Er ist der große Mann des Skeletonsports, doch Olympiasieger war Martins Dukurs noch nie. In der dramatischen Karriere des Letten ist Pyeongchang wohl die letzte Chance.
In Sotschi wurde das Drama um Martins Dukurs zur Kriminalgeschichte. Frust, Wut und Enttäuschung schwingen mit, wenn Lettlands Skeleton-Star heute über die Winterspiele 2014 spricht. "Wir wurden einfach beraubt", sagt Dukurs. Er ist einer der großen Verlierer des russischen Staatsdoping-Skandals.
Der Olympiasieg ging damals an den Russen Aleksandr Tretyakov, mittlerweile des Betrugs verdächtigt. Der große Mann des Skeletons blieb dagegen ohne die wichtigste Medaille der Sportwelt. Heute ist Dukurs 33 Jahre alt, Pyeongchang wird wohl sein letzter Schuss.

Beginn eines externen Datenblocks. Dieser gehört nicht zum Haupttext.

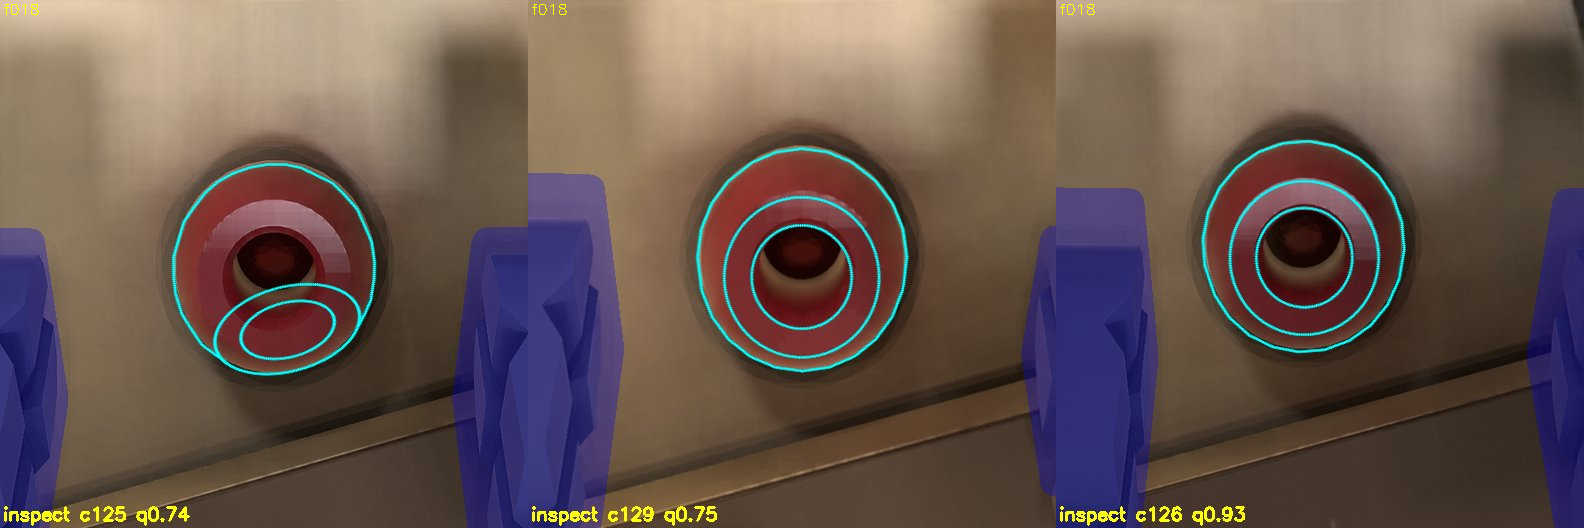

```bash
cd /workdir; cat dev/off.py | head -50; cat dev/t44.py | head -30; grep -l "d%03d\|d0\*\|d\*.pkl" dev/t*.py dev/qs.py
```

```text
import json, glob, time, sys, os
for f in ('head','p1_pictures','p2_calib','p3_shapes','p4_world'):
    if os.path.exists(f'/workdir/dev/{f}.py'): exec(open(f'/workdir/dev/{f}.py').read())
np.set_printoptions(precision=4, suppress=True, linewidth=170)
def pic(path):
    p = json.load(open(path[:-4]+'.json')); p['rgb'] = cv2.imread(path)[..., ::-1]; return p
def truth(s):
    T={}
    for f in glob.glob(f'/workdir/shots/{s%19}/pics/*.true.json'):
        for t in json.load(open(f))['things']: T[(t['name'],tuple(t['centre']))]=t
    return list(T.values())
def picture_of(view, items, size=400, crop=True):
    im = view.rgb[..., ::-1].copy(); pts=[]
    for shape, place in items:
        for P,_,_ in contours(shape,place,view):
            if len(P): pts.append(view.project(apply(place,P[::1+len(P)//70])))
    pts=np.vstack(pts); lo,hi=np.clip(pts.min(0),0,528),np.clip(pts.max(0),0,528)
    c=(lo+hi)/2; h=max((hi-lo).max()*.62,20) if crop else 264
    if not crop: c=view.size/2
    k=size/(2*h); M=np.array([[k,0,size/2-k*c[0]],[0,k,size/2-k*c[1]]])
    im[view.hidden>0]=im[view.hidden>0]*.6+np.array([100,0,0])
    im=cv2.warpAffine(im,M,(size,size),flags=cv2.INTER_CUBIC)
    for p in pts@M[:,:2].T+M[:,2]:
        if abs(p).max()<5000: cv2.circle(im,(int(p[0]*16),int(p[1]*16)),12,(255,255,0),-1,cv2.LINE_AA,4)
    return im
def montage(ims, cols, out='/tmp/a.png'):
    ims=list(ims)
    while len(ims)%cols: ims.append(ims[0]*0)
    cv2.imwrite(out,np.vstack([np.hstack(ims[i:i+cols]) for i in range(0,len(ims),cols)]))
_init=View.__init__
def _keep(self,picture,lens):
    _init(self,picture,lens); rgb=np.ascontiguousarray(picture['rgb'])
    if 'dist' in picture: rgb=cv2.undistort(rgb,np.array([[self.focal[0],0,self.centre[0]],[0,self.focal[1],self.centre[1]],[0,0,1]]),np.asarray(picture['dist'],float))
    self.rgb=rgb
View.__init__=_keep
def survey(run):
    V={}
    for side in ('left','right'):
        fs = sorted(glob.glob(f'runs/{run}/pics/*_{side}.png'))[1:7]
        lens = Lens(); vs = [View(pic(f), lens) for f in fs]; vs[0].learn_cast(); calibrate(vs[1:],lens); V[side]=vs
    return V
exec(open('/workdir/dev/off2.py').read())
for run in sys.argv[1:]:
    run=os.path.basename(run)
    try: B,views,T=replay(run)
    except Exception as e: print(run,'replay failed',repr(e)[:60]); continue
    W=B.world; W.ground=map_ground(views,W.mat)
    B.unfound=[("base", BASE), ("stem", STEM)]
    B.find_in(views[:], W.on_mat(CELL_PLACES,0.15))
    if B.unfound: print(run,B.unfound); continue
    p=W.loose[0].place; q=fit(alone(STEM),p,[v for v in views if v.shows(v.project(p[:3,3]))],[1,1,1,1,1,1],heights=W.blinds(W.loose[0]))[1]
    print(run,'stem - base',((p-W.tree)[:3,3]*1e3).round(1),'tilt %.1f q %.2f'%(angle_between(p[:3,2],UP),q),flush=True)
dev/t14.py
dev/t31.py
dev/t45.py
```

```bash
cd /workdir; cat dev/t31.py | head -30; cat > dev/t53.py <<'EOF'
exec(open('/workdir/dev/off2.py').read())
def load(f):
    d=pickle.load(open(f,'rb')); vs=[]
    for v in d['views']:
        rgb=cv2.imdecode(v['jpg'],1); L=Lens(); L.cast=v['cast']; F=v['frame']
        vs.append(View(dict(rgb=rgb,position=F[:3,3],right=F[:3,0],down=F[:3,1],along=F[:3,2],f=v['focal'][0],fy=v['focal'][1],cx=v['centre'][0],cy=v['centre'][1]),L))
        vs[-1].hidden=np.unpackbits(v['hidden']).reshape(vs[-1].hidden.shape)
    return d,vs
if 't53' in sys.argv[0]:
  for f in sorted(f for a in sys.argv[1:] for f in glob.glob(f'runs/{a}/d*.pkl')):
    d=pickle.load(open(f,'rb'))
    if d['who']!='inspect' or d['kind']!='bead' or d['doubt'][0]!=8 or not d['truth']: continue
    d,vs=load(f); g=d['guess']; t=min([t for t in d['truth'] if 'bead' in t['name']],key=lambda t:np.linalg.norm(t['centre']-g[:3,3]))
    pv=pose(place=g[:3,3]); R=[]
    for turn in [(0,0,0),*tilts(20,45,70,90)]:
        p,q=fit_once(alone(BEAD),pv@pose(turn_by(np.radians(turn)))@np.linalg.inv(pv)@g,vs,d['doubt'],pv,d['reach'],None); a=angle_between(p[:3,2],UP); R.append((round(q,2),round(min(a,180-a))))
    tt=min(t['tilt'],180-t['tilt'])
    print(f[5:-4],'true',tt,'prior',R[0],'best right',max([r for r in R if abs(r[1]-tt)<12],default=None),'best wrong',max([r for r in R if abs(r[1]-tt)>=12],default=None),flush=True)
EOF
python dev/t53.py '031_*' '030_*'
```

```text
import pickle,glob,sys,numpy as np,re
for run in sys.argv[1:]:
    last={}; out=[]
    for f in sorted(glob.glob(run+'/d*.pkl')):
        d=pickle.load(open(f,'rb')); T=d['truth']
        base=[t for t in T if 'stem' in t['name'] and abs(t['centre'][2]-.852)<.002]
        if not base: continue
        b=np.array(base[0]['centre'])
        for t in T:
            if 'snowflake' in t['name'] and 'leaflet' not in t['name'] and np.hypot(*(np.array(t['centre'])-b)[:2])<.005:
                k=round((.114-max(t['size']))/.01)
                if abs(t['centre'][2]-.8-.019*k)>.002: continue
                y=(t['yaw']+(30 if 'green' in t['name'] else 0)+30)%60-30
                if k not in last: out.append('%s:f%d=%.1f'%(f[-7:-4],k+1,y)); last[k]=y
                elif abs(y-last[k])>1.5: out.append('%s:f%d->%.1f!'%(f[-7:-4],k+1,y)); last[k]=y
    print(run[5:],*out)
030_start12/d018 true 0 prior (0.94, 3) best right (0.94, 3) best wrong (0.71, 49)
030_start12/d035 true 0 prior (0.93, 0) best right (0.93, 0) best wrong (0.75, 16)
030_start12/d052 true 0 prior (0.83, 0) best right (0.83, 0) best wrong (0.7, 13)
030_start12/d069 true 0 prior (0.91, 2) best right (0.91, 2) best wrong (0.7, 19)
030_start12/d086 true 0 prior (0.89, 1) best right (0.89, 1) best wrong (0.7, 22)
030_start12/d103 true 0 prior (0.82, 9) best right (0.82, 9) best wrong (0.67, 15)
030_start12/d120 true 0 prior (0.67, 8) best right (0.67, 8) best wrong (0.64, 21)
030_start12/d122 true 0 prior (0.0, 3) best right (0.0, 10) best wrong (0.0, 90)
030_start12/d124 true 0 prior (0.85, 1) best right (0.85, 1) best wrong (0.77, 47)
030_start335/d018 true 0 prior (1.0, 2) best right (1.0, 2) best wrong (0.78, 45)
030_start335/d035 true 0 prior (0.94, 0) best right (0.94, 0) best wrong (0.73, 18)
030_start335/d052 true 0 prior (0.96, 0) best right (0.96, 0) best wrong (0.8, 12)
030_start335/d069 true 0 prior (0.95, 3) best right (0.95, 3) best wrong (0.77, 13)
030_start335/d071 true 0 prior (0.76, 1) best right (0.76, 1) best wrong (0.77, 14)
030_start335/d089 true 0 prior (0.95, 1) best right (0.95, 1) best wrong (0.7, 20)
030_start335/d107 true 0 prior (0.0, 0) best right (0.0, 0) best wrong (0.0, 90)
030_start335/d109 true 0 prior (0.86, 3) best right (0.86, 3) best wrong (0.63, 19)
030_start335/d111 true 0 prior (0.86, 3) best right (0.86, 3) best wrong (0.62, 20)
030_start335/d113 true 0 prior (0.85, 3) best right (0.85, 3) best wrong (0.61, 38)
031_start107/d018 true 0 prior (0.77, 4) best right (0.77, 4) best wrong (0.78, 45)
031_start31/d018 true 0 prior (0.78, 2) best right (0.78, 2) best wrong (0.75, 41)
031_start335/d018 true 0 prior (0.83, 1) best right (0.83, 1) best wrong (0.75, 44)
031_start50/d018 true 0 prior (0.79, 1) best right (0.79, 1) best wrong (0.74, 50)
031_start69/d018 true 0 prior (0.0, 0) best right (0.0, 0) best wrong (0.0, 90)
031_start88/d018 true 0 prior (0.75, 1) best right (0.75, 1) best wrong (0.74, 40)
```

Um zu verstehen, was ab Donnerstag (10:00 Uhr Ortszeit/2:00 Uhr MEZ) auf dem Spiel steht für den Letten, muss man acht Jahre zurückblicken. Olympia in Vancouver, Dukurs kam als Shootingstar des Sports, doch er wurde knapp von Jon Montgomery geschlagen. Der Kanadier hatte seinen Heimvorteil genutzt, der wohl nirgends so entscheidend ist wie im Schlittensport.
"Superman" rast durch die Eisrinne
Anschließend startete Dukurs eine Erfolgs-Ära, die in seinem Sport ohne Vergleich ist. Mit fünf WM-Titeln ist er Rekordweltmeister, achtmal Sieger des Gesamtweltcups und neunmal Europameister. Schon bald wurde Dukurs "Superman" genannt, raste irgendwann sogar im rot-blauen Kostüm durch die Eisrinne.
Er hatte seinen Sport im heimischen Sigulda gelernt, Vater Dainis war dort jahrelang Bahnchef, dann Nationaltrainer. Sein Sohn wurde zum Skeleton-Profi, er konnte sein Leben der Eisbahn widmen. In dieser Nischensportart ist das ein Privileg, und Dukurs wurde der Beste. Es gab schlicht keinen wie ihn.
Doch 2014 in Sotschi sollte sich Geschichte wiederholen, ein Konkurrent nutzte seinen Heimvorteil und schnappte Dukurs die Goldmedaille weg. Dass Tretyakov heute als einer der Hauptverdächtigen im Dopingskandal genannt wird, bohrt den Stachel nur noch tiefer in Dukurs Sportlerseele.
Tretyakov hat den "olympischen Geist völlig zerstört"
"Natürlich schmerzt das", sagt er in der "ARD"-Doku "Geheimsache Doping". Gemeinsam mit Tretyakov habe er den Sport einst begonnen, heute kann er ihm nicht mehr trauen. "Ich bin seit 20 Jahren in diesem Sport, ruiniere meinen Körper, versuche, gute Ergebnisse zu erzielen", sagt Dukurs: "In meinen Augen haben sie die Leidenschaft für Olympia, den olympischen Geist völlig zerstört."
Eine nachträgliche Überschreibung der Goldmedaille auf den Letten wurde erst kürzlich durch den Internationalen Sportgerichtshof CAS verhindert. Für Dukurs machte das jedoch kaum noch einen Unterschied. Ohnehin sei ihm "das Gefühl geklaut" worden: "Wenn sowas nach Jahren kommt, wen interessiert das? Niemanden!"
Nur Olympia-Gold in Pyeongchang wäre wohl ein wirksames Schmerzmittel. Doch es deutet nicht viel auf ein Happy End hin, denn auch Südkorea hat neuerdings einen Weltklasse-Skeletoni. Yun Sung Bin ist Gesamtweltcupsieger. Und dürfte auf seiner Heimbahn kaum zu schlagen sein.